China Severely Restricts Children from Playing Video Games

Children playing games

China is known for a number of authoritarian rules that many critics are not very happy about. The latest is that China severely restricts children from playing video games. However, banning children from late-night gaming may attract very little criticism even from the most liberal corners of the world. According to a report published in The Guardian, those who are under 18 cannot play any video game between 10pm and 8am. They can play video games only for 90 minutes per day in a week.

China is right in recognizing video game addiction among youngsters. However, an outright ban may stifle young minds and cause them to live in a perpetual state of being policed. Later in this article, we evaluate the rationale of banning game time and intruding into children’s lives.

Let us take a look at how China is grappling with its video game addiction problem.

  • Those who are under 18 cannot play any video games between 10pm and 8am
  • During any week, kids can play games for 90 minutes in a day
  • During the weekends, they can play continuously for 3 hours.
  • in a month, those who are aged between eight and 16 can spend only $29 on online games
  • Those who are aged between 16 and 18 can spend $57 a month
  • All kids will have to provide their real names and identification when they log on to online gaming websites
  • National Press and Publication Administration plans to enforce these regulations very strictly, and we can trust them for doing just that

China Severely Restricts Children from Gaming: The context

Xi Jinping, the Chinese premier has proposed and guided these bans. He is known for its authoritarian rule and is notorious for his distaste for video games. In fact, he blamed video games for contributing to myopia among children. Consequently, China’s education ministry has been under increasing pressure from all quarters of the Chinese government to put some sort of regulations in place.

In addition, Chinese authorities plan to “clean-up” online material and media content. For instance, sexually explicit and violent video games will be banned. Also, there will be a ban on games that feature gambling.

Yet, questions were already swirling on Weibo about how these curfews can be enforced. Weibo is China’s most popular social media tool. As some readers have suggested, kids can always use their parents’ identification to get around the laws and play whatever they choose to. In addition, Chinese youngsters are digitally literate and know how to use VPNs to get around bans. As far as the Chinese authorities are concerned, they plan to closely monitor everyone’s activities to keep people in their tracks.

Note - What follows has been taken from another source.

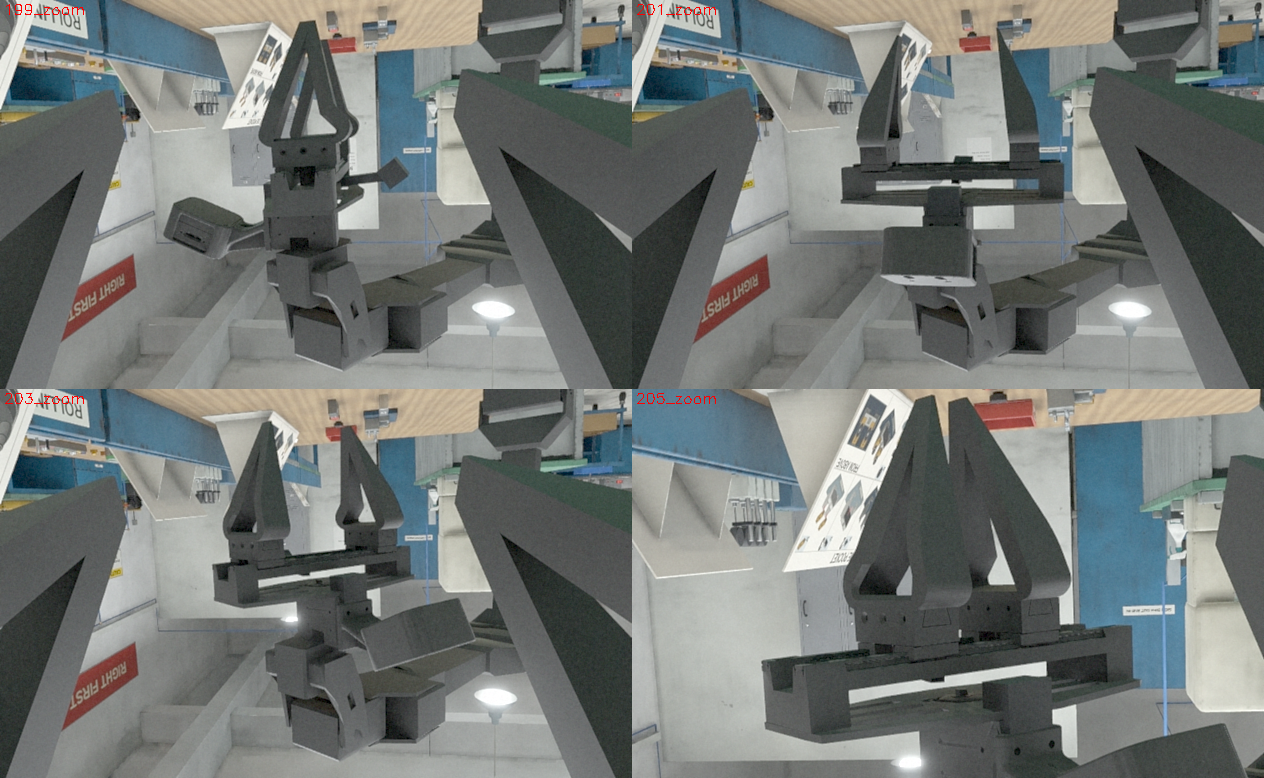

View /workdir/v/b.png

There is no rationale for banning video games

George Orwell’s 1984 and Animal Farm are both a cliché in terms of governmental intrusion and super-surveillance. Yet, China is doing exactly that and even has a point-based system to assess how a citizen behaves. All these raise ethical and moral questions that may not work elsewhere in the world. If you were planning for a similar ban in your country, it will most likely not work. Children and teenagers know how to use VPNs and get around rules. In addition, banning anything is never a matured thing to do, and works as negative reinforcement.

Back in the days, when China didn’t have these bans, people were buying Xbox One burgers in China. These burgers may come with a warning or government propaganda material that advises children and teenagers not to play video games. Alibaba, which had planned to launch its own streaming service in China, may have to play by Xi’s rules as well.